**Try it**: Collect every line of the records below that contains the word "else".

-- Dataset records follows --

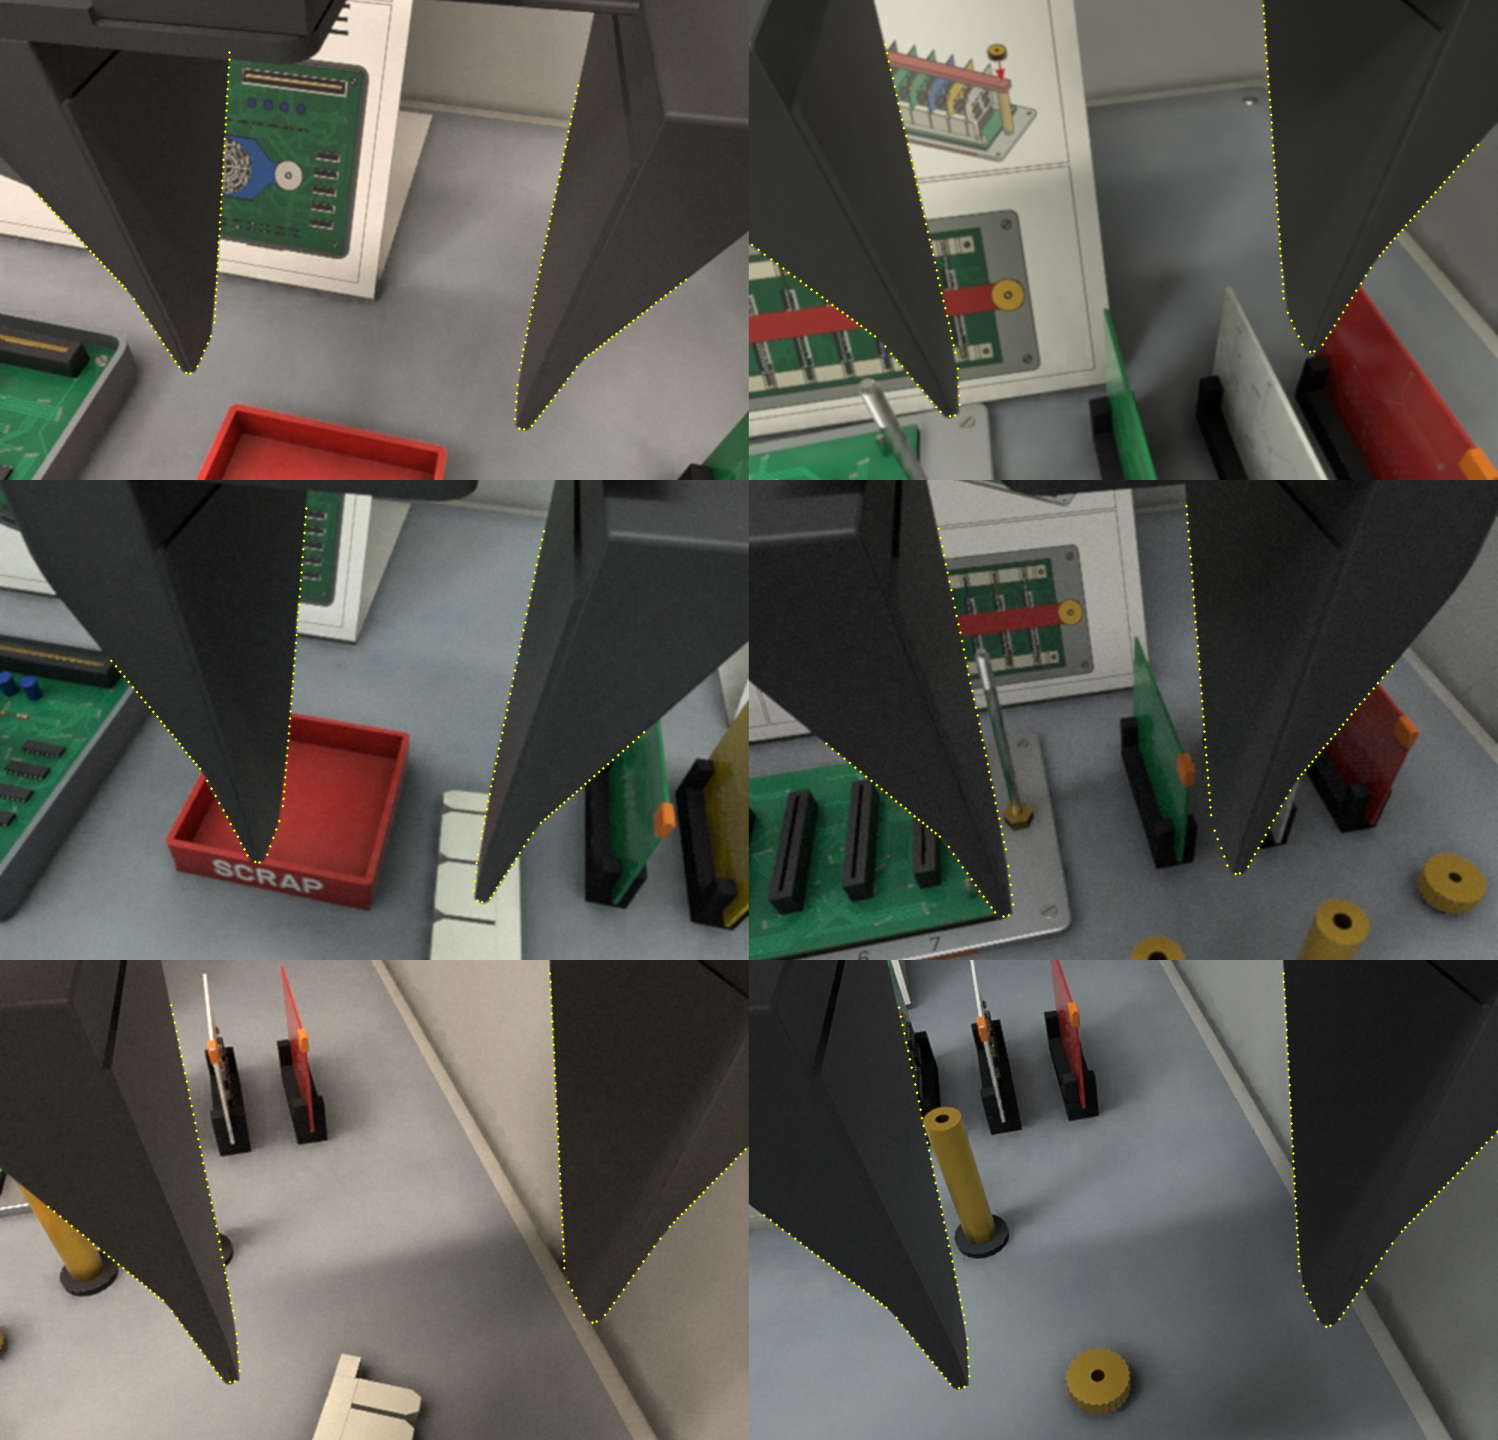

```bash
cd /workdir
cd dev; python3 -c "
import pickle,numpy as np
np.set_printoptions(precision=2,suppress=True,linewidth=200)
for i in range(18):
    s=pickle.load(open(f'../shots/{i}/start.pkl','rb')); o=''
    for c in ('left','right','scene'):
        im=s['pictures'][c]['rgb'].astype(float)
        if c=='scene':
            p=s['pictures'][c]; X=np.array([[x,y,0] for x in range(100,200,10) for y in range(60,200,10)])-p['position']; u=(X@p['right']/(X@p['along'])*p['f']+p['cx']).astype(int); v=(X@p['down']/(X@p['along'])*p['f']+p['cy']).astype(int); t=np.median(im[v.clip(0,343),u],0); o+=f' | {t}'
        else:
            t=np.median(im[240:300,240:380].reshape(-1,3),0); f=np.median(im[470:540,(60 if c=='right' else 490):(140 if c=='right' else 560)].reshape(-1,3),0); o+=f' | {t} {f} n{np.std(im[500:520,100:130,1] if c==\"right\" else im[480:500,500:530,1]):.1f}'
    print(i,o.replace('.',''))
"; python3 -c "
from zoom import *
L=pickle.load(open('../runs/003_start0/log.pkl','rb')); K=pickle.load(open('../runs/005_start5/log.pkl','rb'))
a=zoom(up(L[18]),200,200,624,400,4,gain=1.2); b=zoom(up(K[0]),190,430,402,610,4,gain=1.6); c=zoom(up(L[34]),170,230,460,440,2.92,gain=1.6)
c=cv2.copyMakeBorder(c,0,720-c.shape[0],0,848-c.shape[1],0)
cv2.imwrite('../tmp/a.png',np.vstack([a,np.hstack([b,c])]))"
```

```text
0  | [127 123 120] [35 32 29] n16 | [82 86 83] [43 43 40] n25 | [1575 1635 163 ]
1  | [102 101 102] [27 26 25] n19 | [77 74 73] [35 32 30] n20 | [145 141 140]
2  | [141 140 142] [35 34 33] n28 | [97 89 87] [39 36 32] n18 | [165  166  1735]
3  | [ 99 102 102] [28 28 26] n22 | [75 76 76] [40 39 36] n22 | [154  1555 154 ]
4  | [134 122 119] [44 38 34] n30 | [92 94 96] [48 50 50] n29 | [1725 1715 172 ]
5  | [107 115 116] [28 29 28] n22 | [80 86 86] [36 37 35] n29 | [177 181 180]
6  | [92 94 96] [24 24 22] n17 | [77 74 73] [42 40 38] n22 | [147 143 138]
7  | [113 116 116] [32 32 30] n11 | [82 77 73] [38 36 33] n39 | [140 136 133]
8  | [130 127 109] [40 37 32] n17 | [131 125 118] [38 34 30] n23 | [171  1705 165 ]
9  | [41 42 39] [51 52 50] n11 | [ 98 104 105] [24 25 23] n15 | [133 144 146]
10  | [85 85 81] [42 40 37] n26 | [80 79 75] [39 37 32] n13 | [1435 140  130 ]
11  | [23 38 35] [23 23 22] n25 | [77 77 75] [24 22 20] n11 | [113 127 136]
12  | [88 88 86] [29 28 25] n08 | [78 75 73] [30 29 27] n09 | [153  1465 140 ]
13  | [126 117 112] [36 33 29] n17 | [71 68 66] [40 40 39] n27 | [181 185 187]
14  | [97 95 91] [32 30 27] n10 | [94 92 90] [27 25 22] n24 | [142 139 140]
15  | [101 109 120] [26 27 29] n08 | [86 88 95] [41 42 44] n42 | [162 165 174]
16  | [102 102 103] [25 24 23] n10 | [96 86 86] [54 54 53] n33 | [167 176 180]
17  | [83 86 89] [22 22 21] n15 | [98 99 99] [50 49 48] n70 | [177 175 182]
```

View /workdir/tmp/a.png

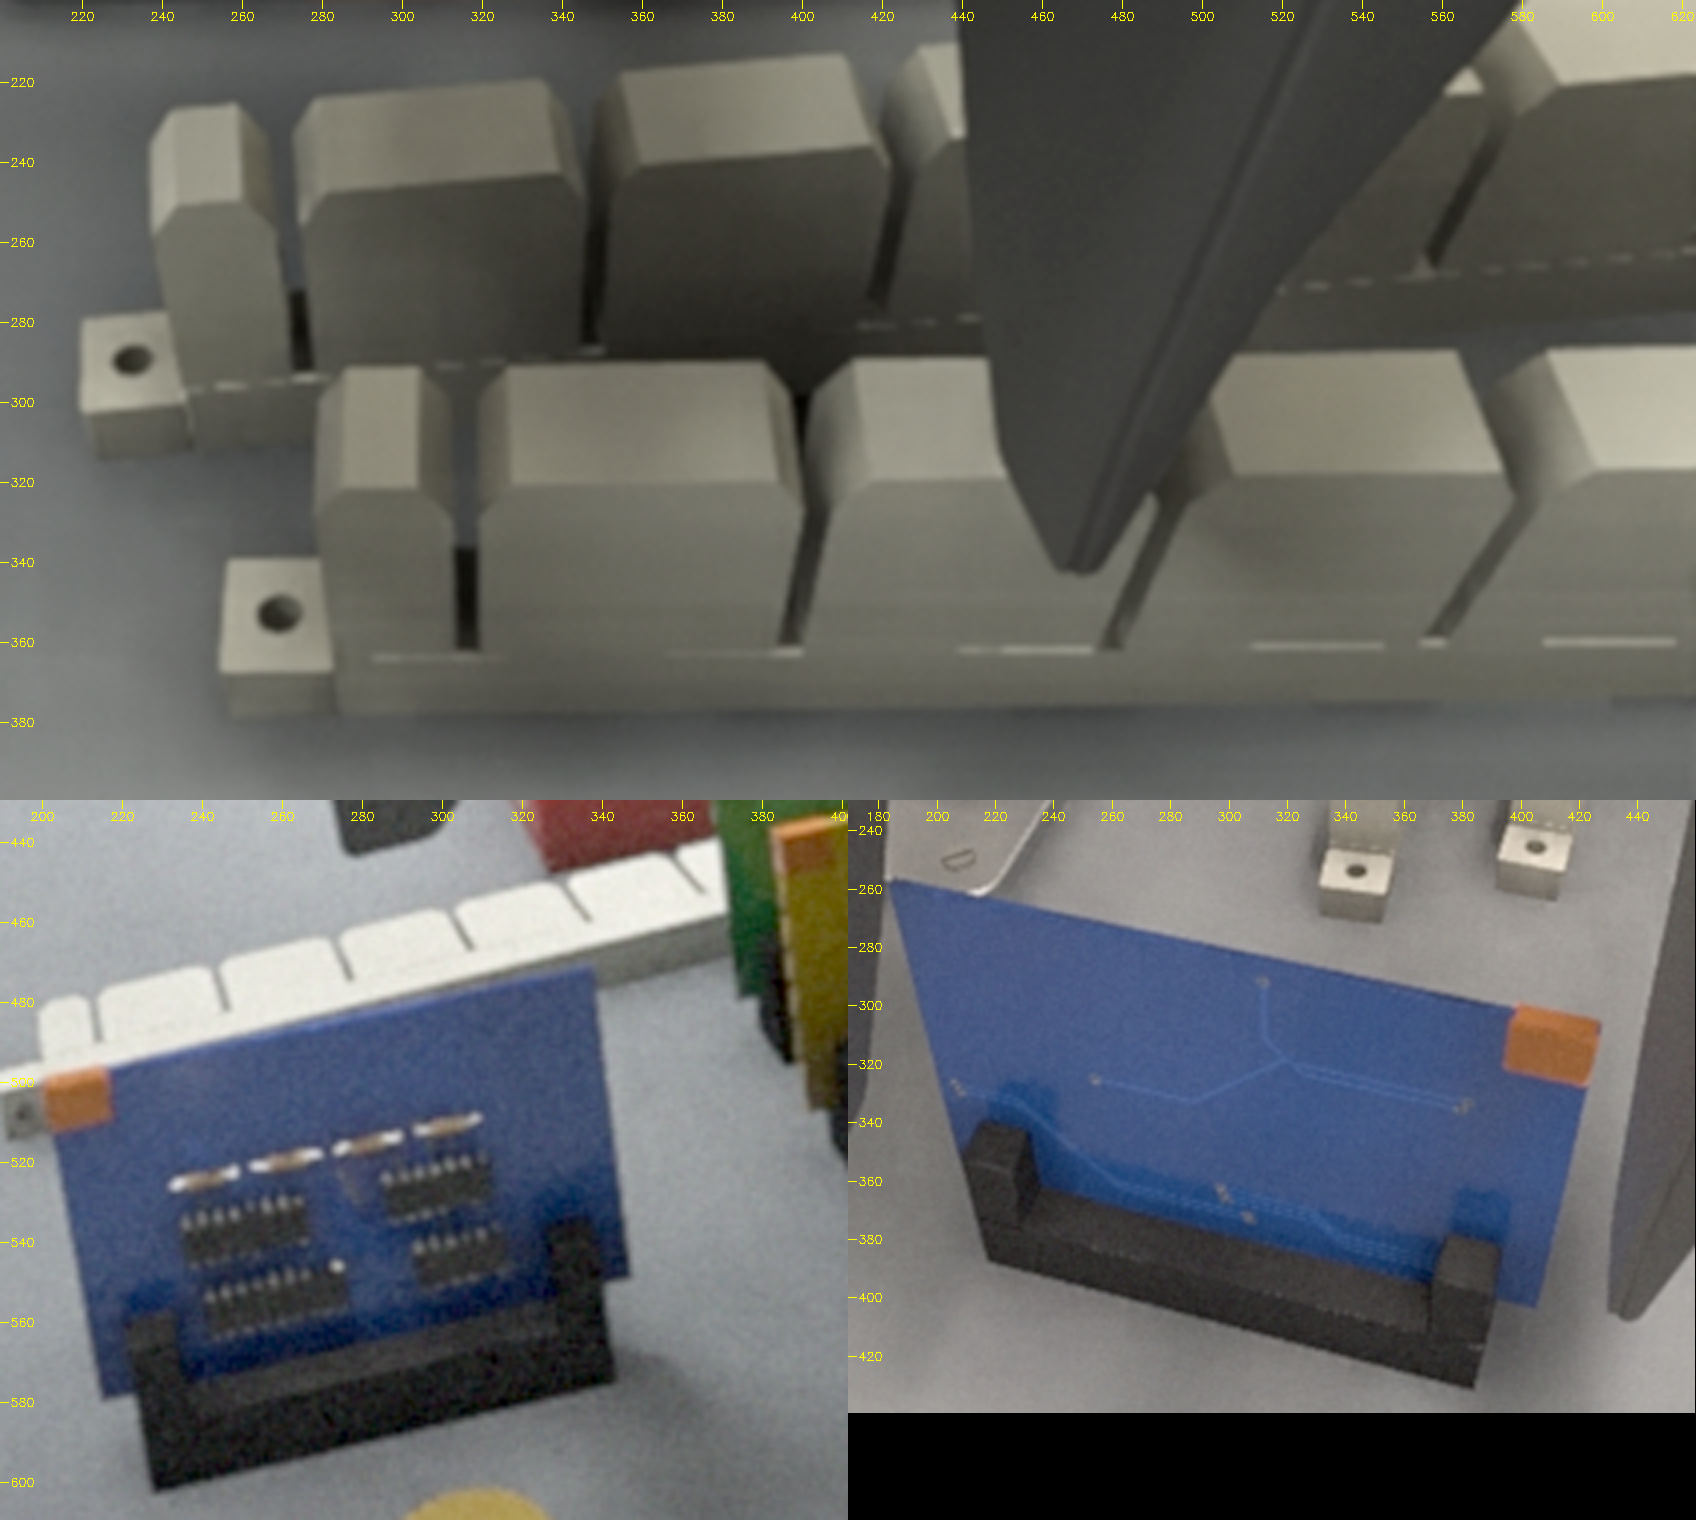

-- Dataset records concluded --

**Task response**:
        else:
            t=np.median(im[240:300,240:380].reshape(-1,3),0); f=np.median(im[470:540,(60 if c=='right' else 490):(140 if c=='right' else 560)].reshape(-1,3),0); o+=f' | {t} {f} n{np.std(im[500:520,100:130,1] if c==\"right\" else im[480:500,500:530,1]):.1f}'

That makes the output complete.